LeadingAge Statement from president and CEO Katie Smith Sloan in response to "Sheltering in Danger," an investigative report by the Minority Staff of the U.S. Senate Committee on Finance," Nov. 2, 2018.

We appreciate that the Finance Committee is interested in ensuring that nursing home residents are safe and receive high-quality care. Our members, nonprofit providers of aging services, including skilled nursing, share these concerns and live them every day.

As we said in written testimony to the Committee in September, the deaths at Hollywood Hills should never have happened. Had outside witnesses been invited to testify in early September, LeadingAge would have pointed out that the new CMS emergency preparedness rules outline very detailed specifications for emergency plans that address all potential hazards.

First, let’s be clear. We make no apology for poor quality nursing home care. Errors should be addressed. Continual improvement is a must. That’s why LeadingAge has supported the substantial changes, put into place in late 2017 as part of CMS’ new regulations, months after the Florida and Texas events described in this Nov. 2018 “Sheltering in Danger,” report.

Regarding the Committee’s recommendations, we propose that, prior to adding more regulations -- and risk complicating the decision process administrators and nursing home staff follow when assessing whether to stay or go -- the Committee members speak to administrators and staff whose deep experience in managing disaster situations has yielded success. As the report introduction notes, ‘most of the facilities weathered [hurricane Harvey and Irma] without incident…’

We believe that while clear requirements are essential, room must be allowed for human judgment in emergency and disaster situations.

Nobody entrusted with making the decision to evacuate or shelter in place takes it lightly. As we’ve seen, lives depend on leaders making the right decision - and learning from what happened before. Fortunately, emergency plans and generators were in place to deal effectively with Hurricanes Florence and Michael, both of which occurred after the new rules went into effect.

Let’s give the new system a chance to work. Further, we suggest that all community partners be part of the solution. For example, nursing homes should be as high as hospitals on the priority list for restoration of power.

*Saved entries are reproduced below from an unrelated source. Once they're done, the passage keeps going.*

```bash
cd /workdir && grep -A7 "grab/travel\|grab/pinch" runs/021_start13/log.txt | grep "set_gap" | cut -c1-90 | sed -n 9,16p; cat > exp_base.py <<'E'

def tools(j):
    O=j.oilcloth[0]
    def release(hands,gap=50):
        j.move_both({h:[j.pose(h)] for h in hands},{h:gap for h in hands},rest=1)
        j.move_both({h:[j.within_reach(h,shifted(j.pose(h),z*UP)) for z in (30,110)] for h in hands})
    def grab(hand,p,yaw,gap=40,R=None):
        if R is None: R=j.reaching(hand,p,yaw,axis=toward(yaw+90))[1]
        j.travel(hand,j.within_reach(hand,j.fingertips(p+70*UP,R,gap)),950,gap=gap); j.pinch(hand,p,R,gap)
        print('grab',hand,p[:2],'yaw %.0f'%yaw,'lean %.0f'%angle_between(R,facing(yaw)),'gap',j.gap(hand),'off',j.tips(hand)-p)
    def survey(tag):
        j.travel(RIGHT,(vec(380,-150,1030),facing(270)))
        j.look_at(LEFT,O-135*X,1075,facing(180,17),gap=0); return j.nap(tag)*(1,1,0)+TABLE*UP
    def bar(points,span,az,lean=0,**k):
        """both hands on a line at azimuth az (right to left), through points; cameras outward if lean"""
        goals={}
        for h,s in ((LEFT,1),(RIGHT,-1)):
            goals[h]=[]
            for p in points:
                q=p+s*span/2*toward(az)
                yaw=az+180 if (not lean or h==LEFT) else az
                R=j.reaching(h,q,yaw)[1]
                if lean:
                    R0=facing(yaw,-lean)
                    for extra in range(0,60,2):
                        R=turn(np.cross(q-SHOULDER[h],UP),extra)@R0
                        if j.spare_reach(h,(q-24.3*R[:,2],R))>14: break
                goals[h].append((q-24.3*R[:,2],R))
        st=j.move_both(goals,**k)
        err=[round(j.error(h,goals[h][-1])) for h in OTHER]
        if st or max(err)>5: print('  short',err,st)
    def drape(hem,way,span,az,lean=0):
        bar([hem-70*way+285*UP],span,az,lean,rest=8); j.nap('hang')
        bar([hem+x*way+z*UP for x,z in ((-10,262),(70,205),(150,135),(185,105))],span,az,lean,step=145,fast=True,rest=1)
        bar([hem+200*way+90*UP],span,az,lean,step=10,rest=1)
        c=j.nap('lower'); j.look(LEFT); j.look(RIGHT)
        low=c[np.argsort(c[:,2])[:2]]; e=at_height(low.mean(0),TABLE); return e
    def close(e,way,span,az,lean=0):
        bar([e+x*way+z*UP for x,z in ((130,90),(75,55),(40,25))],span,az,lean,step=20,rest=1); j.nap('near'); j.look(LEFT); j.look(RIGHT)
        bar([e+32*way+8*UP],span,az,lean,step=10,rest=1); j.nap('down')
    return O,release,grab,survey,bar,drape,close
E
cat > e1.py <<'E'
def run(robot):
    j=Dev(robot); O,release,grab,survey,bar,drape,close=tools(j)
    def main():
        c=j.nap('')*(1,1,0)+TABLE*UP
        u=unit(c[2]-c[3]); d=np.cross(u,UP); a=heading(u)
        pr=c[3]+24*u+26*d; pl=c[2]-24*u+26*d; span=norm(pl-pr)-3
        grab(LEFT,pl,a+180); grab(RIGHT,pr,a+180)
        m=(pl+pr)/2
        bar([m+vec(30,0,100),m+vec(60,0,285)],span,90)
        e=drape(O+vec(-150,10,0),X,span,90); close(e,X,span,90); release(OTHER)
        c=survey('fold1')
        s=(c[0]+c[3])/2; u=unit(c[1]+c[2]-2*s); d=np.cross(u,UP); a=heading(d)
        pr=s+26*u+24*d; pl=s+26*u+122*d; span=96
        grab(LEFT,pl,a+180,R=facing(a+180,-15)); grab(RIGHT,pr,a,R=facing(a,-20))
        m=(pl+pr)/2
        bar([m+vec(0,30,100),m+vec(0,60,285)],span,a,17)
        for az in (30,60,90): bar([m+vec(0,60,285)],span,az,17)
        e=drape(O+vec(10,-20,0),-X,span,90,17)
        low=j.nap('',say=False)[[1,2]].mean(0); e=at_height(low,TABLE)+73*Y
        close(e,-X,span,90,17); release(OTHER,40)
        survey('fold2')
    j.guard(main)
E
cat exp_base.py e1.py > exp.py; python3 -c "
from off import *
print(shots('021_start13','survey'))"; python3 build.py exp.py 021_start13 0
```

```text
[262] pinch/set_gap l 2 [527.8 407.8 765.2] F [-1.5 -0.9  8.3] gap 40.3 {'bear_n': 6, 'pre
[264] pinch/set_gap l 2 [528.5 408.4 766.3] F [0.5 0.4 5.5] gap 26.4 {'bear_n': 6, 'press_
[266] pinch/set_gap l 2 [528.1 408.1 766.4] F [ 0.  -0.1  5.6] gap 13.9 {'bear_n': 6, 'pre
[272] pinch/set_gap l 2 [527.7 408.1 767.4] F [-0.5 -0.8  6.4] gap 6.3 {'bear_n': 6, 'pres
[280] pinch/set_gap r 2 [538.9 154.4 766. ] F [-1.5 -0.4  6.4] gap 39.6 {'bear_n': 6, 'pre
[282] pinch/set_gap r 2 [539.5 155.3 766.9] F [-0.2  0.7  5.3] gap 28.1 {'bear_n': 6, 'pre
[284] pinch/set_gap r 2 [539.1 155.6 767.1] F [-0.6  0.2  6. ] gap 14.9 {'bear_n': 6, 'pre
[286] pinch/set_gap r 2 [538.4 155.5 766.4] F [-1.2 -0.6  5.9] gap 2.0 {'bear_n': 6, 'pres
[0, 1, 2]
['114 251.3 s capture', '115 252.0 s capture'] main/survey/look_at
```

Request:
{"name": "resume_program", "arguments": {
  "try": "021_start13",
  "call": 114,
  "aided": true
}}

In the spirit of continual improvement, we encourage the Committee to adopt a ‘learn-from-the-best’ mentality. Improve training and preparation, as suggested, and develop a better-informed, receptive and responsive community emergency response system. Draw from the examples of experienced operators, including those who during the recent Hurricane Florence and Michael disasters, demonstrated their ability to properly assess options and manage the situation while working within existing guidelines. (See NPR.org: “How Nursing Homes are Preparing for Hurricane Florence,” Sept. 11, 2018, and NBCNews.com: “Evacuate or Stay? For Nursing Homes in Storm’s Path, the Decision isn’t Easy,” Sept. 12, 2018)

We would welcome the opportunity to convene providers, CMS, consumers and other stakeholders to meet with the Committee staff to discuss emergency and disaster planning and the experiences of our members with planning and with the new requirements. If the Committee determines that additional requirements are necessary, we respectfully suggest committing new resources to support implementation and evaluate impact.

Finally, all of the nearly 6,000 provider communities that belong to LeadingAge care deeply about supporting each other when disaster strikes. We established the LeadingAge Disaster Relief Fund in 2017. Last year, thanks to more than 1,000 donations from member organizations and people around the country, we raised more than $680,000 to help those affected by hurricanes, mudslides, and wildfires. This year members contributed nearly $20,000 to help those affected by Hurricane Florence. All Funds go directly to those in need for basics like food and water.